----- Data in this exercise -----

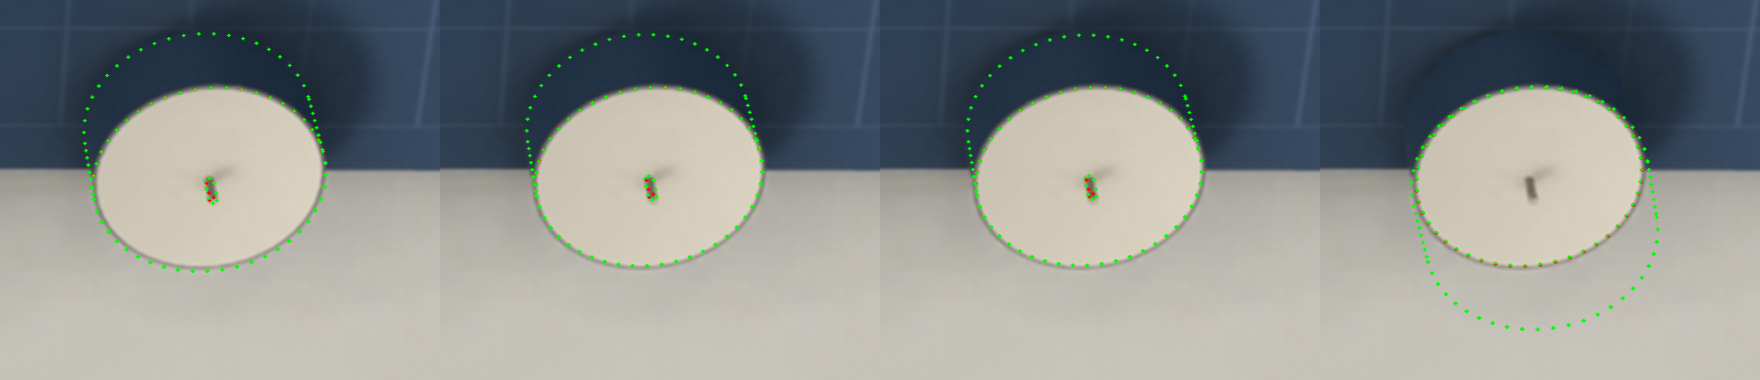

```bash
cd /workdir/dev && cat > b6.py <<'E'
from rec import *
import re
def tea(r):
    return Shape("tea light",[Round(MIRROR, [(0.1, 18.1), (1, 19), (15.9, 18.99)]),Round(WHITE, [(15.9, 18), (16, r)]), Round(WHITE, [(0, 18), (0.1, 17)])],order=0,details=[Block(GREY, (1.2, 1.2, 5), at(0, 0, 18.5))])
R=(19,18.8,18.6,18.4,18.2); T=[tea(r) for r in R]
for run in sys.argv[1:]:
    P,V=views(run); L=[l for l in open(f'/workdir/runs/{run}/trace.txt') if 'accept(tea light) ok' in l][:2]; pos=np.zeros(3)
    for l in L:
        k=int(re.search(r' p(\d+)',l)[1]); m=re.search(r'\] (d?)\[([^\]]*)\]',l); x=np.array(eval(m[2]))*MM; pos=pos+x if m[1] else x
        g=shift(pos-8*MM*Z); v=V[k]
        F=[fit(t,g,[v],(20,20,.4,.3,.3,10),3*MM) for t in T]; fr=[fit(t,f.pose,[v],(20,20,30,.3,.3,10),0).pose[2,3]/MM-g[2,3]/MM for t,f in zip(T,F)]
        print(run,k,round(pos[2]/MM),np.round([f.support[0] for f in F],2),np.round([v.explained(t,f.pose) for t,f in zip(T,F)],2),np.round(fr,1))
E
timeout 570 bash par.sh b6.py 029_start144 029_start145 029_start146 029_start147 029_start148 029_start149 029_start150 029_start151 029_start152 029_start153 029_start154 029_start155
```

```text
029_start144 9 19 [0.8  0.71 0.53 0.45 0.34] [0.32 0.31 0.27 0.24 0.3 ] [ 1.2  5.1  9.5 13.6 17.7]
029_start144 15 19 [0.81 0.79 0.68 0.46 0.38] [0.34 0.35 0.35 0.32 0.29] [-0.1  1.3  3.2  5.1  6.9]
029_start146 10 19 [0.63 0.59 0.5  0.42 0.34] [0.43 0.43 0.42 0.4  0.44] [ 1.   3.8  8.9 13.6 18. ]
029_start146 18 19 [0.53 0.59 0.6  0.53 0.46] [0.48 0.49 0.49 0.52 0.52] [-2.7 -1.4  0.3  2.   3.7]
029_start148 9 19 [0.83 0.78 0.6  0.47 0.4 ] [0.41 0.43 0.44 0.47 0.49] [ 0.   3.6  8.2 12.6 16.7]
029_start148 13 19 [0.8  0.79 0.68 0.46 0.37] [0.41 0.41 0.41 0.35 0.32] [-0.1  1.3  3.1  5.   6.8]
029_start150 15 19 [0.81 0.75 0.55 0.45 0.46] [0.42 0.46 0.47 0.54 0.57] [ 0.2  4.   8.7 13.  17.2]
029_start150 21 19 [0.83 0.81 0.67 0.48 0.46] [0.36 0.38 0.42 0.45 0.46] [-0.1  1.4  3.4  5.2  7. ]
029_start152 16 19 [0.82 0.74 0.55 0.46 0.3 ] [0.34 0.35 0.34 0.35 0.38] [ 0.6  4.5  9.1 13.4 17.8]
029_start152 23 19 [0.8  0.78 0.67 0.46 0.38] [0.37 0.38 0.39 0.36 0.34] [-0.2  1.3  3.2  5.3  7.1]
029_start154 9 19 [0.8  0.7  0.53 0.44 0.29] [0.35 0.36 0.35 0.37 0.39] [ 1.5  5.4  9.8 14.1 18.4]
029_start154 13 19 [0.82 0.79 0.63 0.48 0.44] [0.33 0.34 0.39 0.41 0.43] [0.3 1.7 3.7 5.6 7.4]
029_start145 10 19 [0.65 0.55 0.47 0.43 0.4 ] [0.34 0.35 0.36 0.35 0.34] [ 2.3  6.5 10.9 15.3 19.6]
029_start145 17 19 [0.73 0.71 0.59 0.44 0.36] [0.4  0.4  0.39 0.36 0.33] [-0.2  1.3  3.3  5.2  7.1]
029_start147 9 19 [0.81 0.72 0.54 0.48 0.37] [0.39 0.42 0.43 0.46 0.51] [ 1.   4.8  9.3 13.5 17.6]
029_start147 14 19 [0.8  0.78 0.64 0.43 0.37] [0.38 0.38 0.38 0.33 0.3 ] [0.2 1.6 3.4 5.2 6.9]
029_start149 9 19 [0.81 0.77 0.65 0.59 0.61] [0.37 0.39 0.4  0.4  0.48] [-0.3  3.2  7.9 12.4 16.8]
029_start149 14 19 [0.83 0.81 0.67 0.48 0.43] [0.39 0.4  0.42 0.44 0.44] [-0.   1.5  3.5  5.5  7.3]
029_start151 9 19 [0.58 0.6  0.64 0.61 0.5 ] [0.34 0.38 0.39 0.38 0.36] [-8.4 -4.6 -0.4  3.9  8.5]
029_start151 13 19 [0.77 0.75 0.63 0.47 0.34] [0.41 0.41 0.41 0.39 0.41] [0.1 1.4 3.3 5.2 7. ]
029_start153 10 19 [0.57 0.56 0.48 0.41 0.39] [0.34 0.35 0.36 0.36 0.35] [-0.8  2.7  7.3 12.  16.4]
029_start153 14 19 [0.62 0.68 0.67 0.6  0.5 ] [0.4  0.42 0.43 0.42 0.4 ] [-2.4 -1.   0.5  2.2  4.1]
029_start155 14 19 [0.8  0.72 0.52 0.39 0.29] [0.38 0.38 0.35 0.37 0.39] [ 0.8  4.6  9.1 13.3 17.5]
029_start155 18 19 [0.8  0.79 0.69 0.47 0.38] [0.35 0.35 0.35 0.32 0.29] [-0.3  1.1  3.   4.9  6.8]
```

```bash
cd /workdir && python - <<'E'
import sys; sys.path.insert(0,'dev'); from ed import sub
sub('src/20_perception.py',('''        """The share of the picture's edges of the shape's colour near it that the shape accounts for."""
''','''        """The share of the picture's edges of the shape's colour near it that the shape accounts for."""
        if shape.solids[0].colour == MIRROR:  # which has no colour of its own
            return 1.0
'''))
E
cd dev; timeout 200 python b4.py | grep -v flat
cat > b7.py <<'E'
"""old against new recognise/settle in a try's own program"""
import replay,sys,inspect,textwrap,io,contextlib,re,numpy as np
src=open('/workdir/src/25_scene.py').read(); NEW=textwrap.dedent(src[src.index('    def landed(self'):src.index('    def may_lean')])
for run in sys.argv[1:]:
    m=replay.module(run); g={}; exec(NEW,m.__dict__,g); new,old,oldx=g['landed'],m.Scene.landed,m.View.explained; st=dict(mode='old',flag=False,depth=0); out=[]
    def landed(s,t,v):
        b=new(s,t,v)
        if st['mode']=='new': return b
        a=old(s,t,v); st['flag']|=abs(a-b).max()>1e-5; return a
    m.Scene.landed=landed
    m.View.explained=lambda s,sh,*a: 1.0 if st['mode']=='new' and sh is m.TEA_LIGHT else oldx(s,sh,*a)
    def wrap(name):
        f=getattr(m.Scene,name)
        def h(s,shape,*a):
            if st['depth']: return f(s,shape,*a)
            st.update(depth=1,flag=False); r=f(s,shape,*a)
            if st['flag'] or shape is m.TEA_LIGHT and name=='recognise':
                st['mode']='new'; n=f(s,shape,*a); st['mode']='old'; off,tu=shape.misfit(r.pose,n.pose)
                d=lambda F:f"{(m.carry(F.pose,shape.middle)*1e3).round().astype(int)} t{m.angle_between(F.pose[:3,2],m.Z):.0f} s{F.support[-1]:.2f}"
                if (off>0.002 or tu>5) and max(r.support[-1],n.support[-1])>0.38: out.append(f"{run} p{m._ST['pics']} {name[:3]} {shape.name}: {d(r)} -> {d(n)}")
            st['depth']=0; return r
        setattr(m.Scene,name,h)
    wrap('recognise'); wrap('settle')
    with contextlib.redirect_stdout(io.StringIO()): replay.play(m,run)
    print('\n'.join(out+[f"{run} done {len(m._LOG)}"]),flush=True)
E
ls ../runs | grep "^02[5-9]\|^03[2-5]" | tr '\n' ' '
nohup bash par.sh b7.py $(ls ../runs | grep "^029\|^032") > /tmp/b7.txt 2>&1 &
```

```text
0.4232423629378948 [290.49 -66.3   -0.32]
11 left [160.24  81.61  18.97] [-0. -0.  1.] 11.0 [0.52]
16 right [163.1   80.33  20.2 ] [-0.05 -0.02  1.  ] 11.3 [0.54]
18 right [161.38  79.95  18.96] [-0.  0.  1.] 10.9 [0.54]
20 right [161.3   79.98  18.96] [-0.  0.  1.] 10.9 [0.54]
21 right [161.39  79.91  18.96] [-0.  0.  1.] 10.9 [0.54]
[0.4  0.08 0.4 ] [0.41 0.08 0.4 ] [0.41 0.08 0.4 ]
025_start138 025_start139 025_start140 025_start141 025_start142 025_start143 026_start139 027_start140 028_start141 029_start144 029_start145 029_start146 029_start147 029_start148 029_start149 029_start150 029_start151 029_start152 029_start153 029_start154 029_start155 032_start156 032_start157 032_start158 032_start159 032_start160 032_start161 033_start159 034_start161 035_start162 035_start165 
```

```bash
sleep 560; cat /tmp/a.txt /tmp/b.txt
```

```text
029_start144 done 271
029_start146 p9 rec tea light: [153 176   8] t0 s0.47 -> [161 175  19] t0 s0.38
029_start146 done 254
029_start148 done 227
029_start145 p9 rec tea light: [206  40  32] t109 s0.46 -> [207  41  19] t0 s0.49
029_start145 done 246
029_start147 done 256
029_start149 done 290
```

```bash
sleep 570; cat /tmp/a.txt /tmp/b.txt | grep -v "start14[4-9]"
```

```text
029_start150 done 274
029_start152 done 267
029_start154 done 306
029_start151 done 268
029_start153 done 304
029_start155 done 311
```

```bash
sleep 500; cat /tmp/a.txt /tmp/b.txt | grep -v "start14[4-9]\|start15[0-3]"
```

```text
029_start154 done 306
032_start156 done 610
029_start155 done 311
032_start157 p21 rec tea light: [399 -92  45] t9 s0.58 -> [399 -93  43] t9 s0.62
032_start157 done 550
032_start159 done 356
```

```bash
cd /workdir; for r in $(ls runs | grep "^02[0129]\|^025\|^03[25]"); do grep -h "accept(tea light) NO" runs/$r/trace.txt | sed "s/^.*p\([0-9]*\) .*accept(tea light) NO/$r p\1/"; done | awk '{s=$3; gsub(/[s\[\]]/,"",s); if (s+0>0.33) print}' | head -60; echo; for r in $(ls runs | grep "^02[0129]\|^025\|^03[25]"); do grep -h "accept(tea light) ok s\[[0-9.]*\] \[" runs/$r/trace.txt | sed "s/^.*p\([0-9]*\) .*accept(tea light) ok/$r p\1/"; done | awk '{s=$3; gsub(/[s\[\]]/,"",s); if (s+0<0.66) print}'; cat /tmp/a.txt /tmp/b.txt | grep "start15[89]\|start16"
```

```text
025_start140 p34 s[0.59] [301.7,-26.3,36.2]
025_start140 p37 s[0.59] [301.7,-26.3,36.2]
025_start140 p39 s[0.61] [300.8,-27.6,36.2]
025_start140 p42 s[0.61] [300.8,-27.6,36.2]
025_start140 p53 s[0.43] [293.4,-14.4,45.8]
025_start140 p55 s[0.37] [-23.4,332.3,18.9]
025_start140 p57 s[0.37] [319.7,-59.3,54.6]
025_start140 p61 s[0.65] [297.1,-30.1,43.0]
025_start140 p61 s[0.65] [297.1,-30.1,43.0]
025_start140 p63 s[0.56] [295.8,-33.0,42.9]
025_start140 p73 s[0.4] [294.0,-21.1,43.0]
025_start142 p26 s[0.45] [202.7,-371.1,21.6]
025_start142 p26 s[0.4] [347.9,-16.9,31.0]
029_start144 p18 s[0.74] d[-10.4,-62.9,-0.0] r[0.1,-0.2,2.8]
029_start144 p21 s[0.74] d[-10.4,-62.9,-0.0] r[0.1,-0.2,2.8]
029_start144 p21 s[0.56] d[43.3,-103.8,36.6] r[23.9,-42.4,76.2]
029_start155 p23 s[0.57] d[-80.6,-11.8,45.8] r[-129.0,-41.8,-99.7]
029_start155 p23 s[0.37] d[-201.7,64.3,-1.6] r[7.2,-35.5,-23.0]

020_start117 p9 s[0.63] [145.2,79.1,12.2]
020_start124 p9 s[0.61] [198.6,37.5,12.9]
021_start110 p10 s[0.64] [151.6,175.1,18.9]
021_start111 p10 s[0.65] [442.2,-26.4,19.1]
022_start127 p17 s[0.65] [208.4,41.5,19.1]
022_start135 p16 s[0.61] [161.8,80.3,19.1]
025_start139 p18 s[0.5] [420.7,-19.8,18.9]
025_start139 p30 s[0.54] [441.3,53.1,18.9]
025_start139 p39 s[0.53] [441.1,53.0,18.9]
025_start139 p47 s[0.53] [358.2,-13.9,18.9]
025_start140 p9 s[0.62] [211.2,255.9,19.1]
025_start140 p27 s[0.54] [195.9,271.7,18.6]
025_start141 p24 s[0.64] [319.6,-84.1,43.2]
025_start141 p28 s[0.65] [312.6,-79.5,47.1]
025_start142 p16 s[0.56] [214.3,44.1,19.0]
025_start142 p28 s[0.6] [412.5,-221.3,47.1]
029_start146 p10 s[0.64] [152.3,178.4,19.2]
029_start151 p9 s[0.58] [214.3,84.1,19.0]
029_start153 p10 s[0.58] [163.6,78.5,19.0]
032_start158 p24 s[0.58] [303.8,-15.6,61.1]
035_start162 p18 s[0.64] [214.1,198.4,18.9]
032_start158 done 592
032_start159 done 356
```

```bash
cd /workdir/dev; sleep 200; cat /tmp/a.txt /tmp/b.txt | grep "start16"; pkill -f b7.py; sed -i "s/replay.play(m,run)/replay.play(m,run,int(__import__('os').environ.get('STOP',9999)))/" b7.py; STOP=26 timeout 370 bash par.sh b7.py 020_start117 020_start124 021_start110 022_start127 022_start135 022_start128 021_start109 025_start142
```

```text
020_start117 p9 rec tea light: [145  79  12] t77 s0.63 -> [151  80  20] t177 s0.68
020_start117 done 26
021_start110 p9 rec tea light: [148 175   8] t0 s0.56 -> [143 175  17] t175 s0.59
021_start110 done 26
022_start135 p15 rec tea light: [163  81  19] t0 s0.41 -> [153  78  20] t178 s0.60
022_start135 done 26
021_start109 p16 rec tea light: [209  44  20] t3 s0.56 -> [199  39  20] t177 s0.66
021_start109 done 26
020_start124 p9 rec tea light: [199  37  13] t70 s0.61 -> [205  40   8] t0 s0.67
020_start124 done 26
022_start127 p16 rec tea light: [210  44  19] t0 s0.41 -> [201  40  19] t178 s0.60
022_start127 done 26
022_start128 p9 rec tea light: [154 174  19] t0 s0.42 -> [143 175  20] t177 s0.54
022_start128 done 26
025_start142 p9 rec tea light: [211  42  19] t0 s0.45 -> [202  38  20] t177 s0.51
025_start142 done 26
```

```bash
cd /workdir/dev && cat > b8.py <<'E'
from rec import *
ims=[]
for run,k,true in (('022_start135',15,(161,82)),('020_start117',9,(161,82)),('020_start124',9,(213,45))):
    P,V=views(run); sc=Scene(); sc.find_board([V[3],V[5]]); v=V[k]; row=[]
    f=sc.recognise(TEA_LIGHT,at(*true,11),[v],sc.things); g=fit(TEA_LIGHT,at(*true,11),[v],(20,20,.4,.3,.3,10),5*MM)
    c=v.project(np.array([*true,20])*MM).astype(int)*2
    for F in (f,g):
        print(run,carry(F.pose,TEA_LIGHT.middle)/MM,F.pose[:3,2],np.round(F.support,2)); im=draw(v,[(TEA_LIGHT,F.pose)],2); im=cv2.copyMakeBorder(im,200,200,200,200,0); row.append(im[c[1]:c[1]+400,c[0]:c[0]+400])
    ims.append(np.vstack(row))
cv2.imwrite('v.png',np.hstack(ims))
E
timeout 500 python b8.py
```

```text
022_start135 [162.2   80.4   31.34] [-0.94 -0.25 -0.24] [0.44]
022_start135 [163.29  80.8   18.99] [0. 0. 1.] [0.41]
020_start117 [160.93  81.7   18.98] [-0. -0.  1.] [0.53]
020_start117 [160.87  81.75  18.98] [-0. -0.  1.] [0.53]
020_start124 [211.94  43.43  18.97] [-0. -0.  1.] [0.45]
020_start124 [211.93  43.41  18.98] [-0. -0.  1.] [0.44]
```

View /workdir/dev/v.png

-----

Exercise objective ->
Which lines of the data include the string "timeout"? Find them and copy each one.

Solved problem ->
timeout 570 bash par.sh b6.py 029_start144 029_start145 029_start146 029_start147 029_start148 029_start149 029_start150 029_start151 029_start152 029_start153 029_start154 029_start155
cd dev; timeout 200 python b4.py | grep -v flat
cd /workdir/dev; sleep 200; cat /tmp/a.txt /tmp/b.txt | grep "start16"; pkill -f b7.py; sed -i "s/replay.play(m,run)/replay.play(m,run,int(__import__('os').environ.get('STOP',9999)))/" b7.py; STOP=26 timeout 370 bash par.sh b7.py 020_start117 020_start124 021_start110 022_start127 022_start135 022_start128 021_start109 025_start142
timeout 500 python b8.py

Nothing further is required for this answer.